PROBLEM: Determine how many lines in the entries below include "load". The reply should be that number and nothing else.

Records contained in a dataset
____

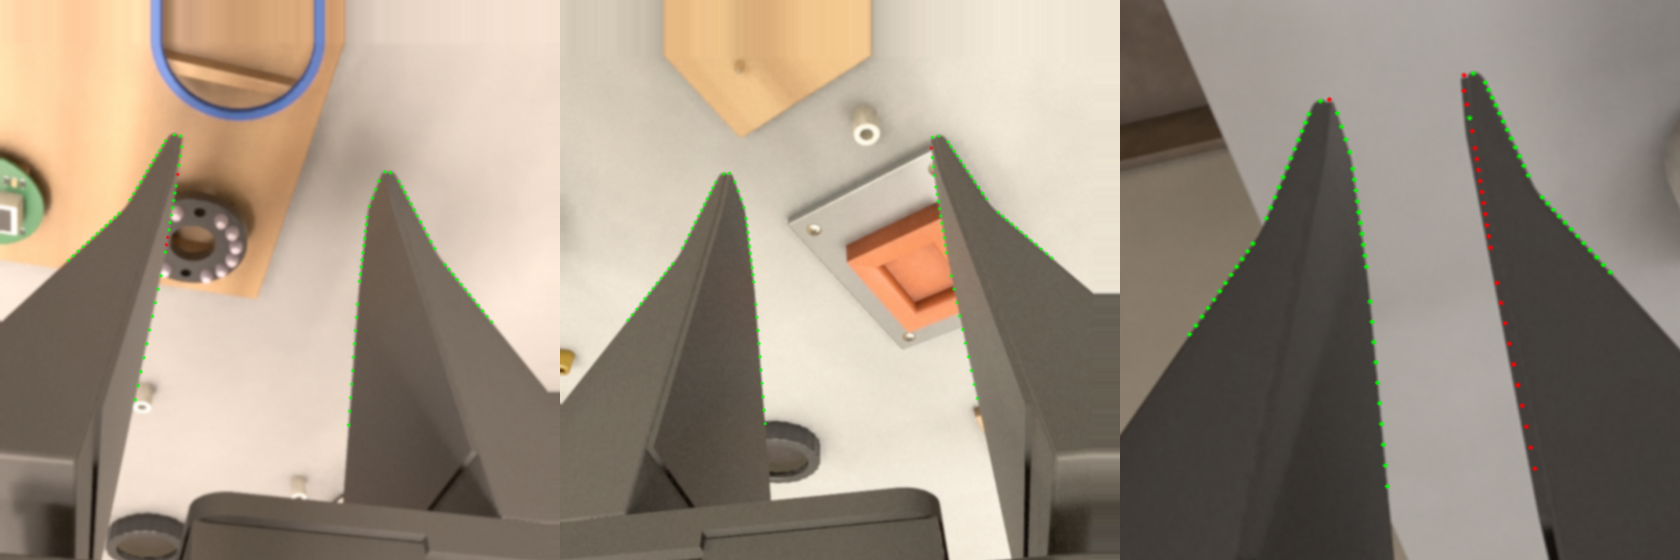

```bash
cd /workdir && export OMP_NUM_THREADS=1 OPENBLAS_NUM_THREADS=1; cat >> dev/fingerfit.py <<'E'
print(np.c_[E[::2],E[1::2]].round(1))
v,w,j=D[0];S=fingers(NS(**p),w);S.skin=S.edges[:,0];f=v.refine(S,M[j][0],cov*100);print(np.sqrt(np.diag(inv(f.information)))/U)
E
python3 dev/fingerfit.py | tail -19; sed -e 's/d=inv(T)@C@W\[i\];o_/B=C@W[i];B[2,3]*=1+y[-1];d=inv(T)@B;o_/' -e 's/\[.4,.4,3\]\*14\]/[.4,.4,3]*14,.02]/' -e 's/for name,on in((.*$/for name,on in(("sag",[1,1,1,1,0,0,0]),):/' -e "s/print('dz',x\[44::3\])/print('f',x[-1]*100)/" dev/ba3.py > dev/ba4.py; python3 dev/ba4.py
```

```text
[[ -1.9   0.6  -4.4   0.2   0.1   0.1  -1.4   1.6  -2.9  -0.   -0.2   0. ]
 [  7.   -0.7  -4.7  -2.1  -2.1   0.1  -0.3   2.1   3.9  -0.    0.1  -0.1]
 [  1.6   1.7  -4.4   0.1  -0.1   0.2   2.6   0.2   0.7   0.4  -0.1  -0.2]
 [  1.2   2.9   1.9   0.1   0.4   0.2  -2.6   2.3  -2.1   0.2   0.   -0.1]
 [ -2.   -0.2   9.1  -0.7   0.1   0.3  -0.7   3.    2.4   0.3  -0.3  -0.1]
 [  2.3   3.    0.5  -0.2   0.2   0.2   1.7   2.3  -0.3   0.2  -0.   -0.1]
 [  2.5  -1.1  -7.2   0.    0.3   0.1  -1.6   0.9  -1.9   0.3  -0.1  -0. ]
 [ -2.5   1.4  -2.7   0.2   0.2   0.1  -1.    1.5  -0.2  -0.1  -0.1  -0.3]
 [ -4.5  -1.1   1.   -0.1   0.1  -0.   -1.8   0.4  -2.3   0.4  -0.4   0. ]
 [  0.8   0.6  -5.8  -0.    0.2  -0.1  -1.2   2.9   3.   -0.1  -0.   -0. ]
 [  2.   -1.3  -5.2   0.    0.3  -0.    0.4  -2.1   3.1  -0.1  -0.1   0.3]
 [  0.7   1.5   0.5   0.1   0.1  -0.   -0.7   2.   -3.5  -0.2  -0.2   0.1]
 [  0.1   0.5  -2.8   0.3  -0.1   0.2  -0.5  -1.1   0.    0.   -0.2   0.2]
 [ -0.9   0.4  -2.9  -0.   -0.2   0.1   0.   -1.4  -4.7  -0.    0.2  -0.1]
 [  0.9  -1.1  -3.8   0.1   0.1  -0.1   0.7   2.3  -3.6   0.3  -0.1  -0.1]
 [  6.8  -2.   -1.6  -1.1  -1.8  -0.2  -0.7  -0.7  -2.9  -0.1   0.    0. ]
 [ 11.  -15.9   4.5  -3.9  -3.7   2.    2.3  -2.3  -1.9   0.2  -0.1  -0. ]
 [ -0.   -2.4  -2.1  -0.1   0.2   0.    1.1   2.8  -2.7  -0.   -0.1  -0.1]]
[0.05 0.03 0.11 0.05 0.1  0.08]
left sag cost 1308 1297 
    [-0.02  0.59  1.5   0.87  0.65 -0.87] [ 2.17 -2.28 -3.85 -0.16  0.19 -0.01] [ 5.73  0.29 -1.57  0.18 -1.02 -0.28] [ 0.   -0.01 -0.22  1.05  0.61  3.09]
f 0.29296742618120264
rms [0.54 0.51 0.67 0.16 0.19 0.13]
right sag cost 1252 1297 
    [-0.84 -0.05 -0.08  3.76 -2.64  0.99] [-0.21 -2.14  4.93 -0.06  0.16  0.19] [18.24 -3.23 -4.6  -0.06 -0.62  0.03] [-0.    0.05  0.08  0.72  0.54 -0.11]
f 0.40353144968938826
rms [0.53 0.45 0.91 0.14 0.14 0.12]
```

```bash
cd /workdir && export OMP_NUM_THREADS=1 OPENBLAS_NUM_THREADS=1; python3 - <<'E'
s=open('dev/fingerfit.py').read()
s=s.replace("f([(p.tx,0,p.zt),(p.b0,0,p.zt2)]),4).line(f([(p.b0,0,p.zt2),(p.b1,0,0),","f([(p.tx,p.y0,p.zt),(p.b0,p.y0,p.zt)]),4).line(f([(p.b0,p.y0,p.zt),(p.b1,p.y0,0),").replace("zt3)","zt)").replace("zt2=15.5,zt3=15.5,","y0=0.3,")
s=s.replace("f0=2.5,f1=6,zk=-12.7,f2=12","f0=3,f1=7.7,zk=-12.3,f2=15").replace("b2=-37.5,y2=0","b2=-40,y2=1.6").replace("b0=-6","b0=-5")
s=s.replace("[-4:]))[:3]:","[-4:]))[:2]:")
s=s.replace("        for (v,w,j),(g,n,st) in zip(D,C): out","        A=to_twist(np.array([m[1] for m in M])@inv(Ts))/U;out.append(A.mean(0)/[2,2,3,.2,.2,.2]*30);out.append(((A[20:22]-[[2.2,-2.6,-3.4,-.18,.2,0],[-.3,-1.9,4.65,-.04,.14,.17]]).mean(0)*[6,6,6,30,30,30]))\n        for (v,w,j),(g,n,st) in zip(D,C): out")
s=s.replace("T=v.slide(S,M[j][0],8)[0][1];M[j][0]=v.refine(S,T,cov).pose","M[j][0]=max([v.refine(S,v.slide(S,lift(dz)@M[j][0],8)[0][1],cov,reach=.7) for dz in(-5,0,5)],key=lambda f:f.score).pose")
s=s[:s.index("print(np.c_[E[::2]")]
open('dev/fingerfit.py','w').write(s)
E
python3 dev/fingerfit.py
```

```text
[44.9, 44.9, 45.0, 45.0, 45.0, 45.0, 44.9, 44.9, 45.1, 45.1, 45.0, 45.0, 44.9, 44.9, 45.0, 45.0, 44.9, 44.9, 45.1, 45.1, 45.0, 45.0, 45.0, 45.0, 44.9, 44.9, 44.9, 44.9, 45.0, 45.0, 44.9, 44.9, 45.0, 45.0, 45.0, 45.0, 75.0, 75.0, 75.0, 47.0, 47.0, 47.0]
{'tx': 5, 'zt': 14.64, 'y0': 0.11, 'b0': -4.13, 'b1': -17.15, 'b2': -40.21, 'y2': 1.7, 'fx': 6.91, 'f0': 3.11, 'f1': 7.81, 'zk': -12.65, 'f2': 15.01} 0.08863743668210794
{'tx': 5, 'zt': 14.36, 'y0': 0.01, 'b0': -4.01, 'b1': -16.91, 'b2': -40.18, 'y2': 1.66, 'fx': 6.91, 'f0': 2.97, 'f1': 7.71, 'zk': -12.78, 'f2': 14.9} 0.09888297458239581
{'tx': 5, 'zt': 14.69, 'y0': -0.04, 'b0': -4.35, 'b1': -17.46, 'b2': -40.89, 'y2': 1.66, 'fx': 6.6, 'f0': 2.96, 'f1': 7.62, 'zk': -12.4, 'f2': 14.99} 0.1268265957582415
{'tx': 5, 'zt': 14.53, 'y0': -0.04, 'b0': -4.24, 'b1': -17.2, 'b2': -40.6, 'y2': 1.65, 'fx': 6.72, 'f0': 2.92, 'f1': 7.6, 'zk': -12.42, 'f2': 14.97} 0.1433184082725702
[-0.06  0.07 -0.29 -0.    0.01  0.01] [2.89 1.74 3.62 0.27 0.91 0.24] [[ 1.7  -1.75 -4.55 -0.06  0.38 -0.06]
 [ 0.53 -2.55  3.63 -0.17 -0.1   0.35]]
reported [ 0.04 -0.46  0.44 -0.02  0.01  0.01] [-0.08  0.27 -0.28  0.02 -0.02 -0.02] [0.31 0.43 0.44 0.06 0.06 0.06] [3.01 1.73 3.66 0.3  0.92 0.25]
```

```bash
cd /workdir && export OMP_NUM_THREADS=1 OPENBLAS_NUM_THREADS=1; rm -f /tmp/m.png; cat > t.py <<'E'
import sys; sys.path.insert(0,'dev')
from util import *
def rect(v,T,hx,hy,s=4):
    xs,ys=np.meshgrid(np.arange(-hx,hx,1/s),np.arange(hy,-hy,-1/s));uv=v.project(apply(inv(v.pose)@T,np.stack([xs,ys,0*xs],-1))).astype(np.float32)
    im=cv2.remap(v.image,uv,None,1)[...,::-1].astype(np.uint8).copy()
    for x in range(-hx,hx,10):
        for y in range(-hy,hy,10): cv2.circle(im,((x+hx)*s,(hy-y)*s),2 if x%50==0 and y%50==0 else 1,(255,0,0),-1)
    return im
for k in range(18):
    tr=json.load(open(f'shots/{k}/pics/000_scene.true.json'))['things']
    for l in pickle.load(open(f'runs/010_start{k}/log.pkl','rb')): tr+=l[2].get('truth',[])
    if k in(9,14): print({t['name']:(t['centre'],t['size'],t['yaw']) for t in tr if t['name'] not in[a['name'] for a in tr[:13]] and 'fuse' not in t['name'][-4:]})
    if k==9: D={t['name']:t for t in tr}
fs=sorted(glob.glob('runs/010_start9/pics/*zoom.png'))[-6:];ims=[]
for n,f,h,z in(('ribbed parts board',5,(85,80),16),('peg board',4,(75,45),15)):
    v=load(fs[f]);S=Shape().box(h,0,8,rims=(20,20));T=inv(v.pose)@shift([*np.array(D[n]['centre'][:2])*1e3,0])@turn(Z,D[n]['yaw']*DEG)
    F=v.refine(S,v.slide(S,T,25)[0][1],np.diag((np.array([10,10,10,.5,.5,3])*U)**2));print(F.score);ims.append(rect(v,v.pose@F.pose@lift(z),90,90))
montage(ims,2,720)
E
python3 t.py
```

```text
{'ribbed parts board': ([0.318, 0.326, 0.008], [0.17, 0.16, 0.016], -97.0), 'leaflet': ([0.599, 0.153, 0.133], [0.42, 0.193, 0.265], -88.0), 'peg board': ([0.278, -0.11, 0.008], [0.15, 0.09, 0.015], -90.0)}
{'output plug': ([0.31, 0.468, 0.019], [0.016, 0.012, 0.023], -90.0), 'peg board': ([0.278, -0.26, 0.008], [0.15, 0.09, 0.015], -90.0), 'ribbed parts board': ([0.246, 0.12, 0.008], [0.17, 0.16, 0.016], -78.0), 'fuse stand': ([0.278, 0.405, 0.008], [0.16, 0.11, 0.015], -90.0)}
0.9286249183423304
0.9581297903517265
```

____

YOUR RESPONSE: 3